I remember the vibe on the sets of ‘3 Idiots’. There was an energy, a common purpose, a simultaneous ease and focus that was particularly motivating. Everyone was there to make a better film, a better scene, a better line of dialogue. Whether it was shaking the bejeezus out of Sharman Joshi (who, after each take, would grin and say, “Shake me harder!”) or shouting in the face of the very sporting Kareena Kapoor at 4 a.m., everyone had such an exceptionally positive state of mind.

Q7. ‘3 Idiots’ and ‘Gujaarish’ being movies of very different genre, what did it take to prepare to act in such movies?


 I prepared the roles differently. For ‘3 Idiots’s Suhas Tandon, the role of the character in the context of the story, I drew on French theatre’s tradition of physical comedy, comédie de mœurs, to create an exaggerated and slightly buffoonish character.
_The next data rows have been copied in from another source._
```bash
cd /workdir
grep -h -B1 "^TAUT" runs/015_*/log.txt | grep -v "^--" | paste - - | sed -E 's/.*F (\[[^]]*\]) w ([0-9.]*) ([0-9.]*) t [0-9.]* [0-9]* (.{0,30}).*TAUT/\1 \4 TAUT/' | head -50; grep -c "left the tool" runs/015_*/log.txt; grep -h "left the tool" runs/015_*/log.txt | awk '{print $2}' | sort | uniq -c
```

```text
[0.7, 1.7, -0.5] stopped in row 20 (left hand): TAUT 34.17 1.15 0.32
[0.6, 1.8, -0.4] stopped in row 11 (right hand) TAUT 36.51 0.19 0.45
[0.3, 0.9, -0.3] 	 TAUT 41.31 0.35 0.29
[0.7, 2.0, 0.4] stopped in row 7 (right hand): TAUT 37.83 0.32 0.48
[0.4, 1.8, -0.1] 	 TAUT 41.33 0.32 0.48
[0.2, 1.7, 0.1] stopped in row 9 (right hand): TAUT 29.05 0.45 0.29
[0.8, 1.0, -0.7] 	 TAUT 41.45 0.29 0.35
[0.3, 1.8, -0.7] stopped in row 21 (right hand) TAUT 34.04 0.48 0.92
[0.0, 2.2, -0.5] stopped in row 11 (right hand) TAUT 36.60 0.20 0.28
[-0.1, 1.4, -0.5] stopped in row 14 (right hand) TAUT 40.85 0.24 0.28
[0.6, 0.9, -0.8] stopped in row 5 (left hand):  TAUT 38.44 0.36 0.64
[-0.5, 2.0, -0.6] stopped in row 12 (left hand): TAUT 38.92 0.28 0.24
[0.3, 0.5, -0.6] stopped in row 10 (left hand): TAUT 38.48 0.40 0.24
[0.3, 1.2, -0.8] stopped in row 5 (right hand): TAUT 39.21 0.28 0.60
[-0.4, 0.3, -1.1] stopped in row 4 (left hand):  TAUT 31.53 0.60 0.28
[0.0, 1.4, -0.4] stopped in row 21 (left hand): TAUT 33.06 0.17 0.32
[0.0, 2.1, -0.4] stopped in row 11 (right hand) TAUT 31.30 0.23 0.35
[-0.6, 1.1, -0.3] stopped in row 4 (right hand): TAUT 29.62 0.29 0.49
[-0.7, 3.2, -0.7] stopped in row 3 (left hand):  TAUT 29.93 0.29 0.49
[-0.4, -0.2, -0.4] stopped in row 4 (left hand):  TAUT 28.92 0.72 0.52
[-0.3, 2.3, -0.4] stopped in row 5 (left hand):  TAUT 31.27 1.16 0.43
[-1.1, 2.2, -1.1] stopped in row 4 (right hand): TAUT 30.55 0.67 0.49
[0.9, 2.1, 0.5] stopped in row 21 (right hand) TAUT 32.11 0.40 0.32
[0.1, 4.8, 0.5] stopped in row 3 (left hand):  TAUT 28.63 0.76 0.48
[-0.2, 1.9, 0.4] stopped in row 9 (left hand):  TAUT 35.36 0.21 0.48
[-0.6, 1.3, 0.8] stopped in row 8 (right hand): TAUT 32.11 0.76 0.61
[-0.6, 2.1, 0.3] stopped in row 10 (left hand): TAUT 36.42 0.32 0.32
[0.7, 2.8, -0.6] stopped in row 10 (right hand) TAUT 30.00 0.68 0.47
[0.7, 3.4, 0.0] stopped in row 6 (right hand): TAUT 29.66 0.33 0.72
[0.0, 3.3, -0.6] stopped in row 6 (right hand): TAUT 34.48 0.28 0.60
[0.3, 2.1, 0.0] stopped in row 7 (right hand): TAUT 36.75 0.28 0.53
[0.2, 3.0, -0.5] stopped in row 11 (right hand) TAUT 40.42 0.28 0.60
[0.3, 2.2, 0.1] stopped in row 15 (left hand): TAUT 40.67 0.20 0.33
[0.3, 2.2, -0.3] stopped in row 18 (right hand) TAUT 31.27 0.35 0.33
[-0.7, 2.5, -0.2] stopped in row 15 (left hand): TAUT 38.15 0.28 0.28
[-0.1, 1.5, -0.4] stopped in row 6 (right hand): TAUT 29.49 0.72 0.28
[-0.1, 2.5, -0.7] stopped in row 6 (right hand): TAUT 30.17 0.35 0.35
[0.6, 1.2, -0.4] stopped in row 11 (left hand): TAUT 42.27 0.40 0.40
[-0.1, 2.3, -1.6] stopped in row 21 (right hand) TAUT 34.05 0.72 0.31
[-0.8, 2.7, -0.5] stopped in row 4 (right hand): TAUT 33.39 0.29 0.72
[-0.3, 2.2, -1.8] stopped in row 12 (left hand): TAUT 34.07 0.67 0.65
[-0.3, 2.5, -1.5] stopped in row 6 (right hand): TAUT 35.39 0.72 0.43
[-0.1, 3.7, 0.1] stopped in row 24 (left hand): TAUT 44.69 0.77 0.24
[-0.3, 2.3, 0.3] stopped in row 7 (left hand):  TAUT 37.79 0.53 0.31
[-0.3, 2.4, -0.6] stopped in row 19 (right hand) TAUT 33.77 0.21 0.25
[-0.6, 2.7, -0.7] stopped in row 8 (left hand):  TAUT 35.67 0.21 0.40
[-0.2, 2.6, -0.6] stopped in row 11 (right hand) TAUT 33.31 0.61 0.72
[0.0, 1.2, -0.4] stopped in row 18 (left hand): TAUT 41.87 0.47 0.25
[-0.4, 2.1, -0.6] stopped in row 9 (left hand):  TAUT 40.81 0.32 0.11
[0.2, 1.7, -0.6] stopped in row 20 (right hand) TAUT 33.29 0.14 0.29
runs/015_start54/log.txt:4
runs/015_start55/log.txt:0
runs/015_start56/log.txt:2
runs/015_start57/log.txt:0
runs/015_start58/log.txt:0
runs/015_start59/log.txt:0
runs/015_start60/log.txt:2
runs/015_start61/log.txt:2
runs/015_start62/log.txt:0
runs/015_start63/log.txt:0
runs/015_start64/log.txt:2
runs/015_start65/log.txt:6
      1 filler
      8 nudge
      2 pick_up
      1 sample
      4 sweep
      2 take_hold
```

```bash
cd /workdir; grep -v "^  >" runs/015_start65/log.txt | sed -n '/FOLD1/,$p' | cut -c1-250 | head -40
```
 ‘Guzaarish’ is a serious drama, and Father Samuel had to present the voice of structured religion against the main character Ethan. At the same time Father Samuel is the local priest, so it was about striking a balance between being a likeable person and asserting the authority he represents. I generally treated it more realistically and humanly, with just a hint of the bumble you find in Italian films when they depict small-town priests.

 Q8. Who has been the inspiration behind your upcoming novel ‘Warrior’?

 There’s no particular person who inspired ‘Warrior’. My hero Saam, you could say, is inspired by all the heroes in all the stories I’ve imbibed during the course of my life. You may find traces of Arjun in him, of Hamlet, of Aragorn son of Arathorn, of Conan the Cimmerian.

 Q9. You are an inspiration for many of the readers. What would you advise the young MBAs and entrepreneurs in the making?

          That’s really kind of you to say. The only advice I could possibly give is the advice I try to follow in my own life: to follow what interests me, and to know why I’m doing what I’m doing. I find it applies to every aspect of my life, and it has only helped me going forward.